Os nossos principais resultados foram: morte por qualquer causa (mortalidade por todas as causas), ataque cardíaco (enfarte do miocárdio), acidente vascular cerebral (AVC), tratamento para alargar os vasos cardíacos (revascularização coronária), morte por causa cardiovascular (mortalidade cardiovascular), qualidade de vida, acontecimentos adversos graves (efeitos secundários negativos) e efeitos adversos no sistema digestivo (gastrointestinais).
O que descobrimos?Identificámos 12 estudos que envolveram 22.983 pacientes com doenças cardiovasculares e que investigaram os benefícios e os malefícios do tratamento com colchicina em baixa dose.
A evidência de alta certeza mostra que um tratamento com colchicina em baixa dose reduz o risco de enfarte do miocárdio e acidente vascular cerebral, sem aumentar o risco de eventos adversos graves. No entanto, a colchicina está associada a um maior risco de efeitos secundários gastrointestinais, embora estes sejam ligeiros e passem rapidamente. A evidência sugere que a colchicina provavelmente não reduz o risco de morte ou de necessidade de revascularização coronária. Os efeitos sobre a qualidade de vida e as hospitalizações são desconhecidos porque os estudos disponíveis não mediram estes resultados.

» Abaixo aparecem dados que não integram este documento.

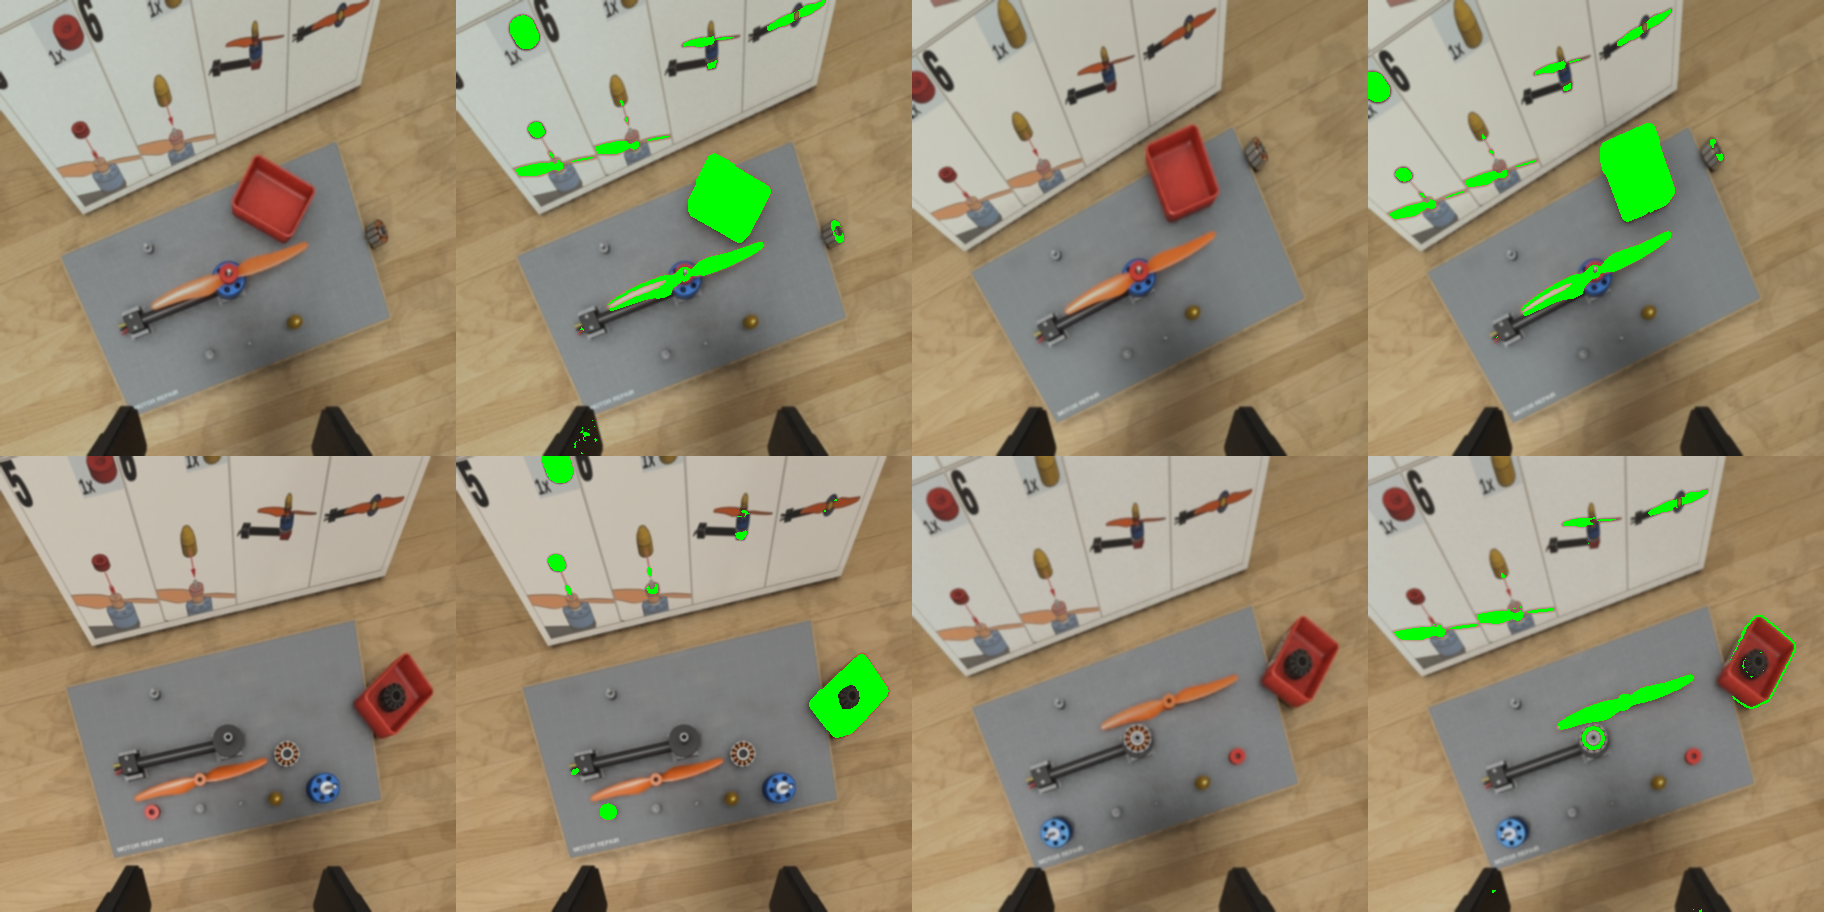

Quais são as limitações da evidência?Temos grande confiança na conclusão de que a colchicina em baixa dose reduz o risco de ataque cardíaco e acidente vascular cerebral. O nosso nível de confiança nos outros resultados é moderado, pelo que é possível que estudos futuros possam alterar estes resultados. São necessários mais estudos para investigar os efeitos a longo prazo na mortalidade e na qualidade de vida. Para o efeito, serão necessários estudos mais longos e que envolvam mais pessoas.
Quão atualizada se encontra esta evidência?Esta revisão é baseada em buscas na literatura médica que foram realizadas até 18 de fevereiro de 2025.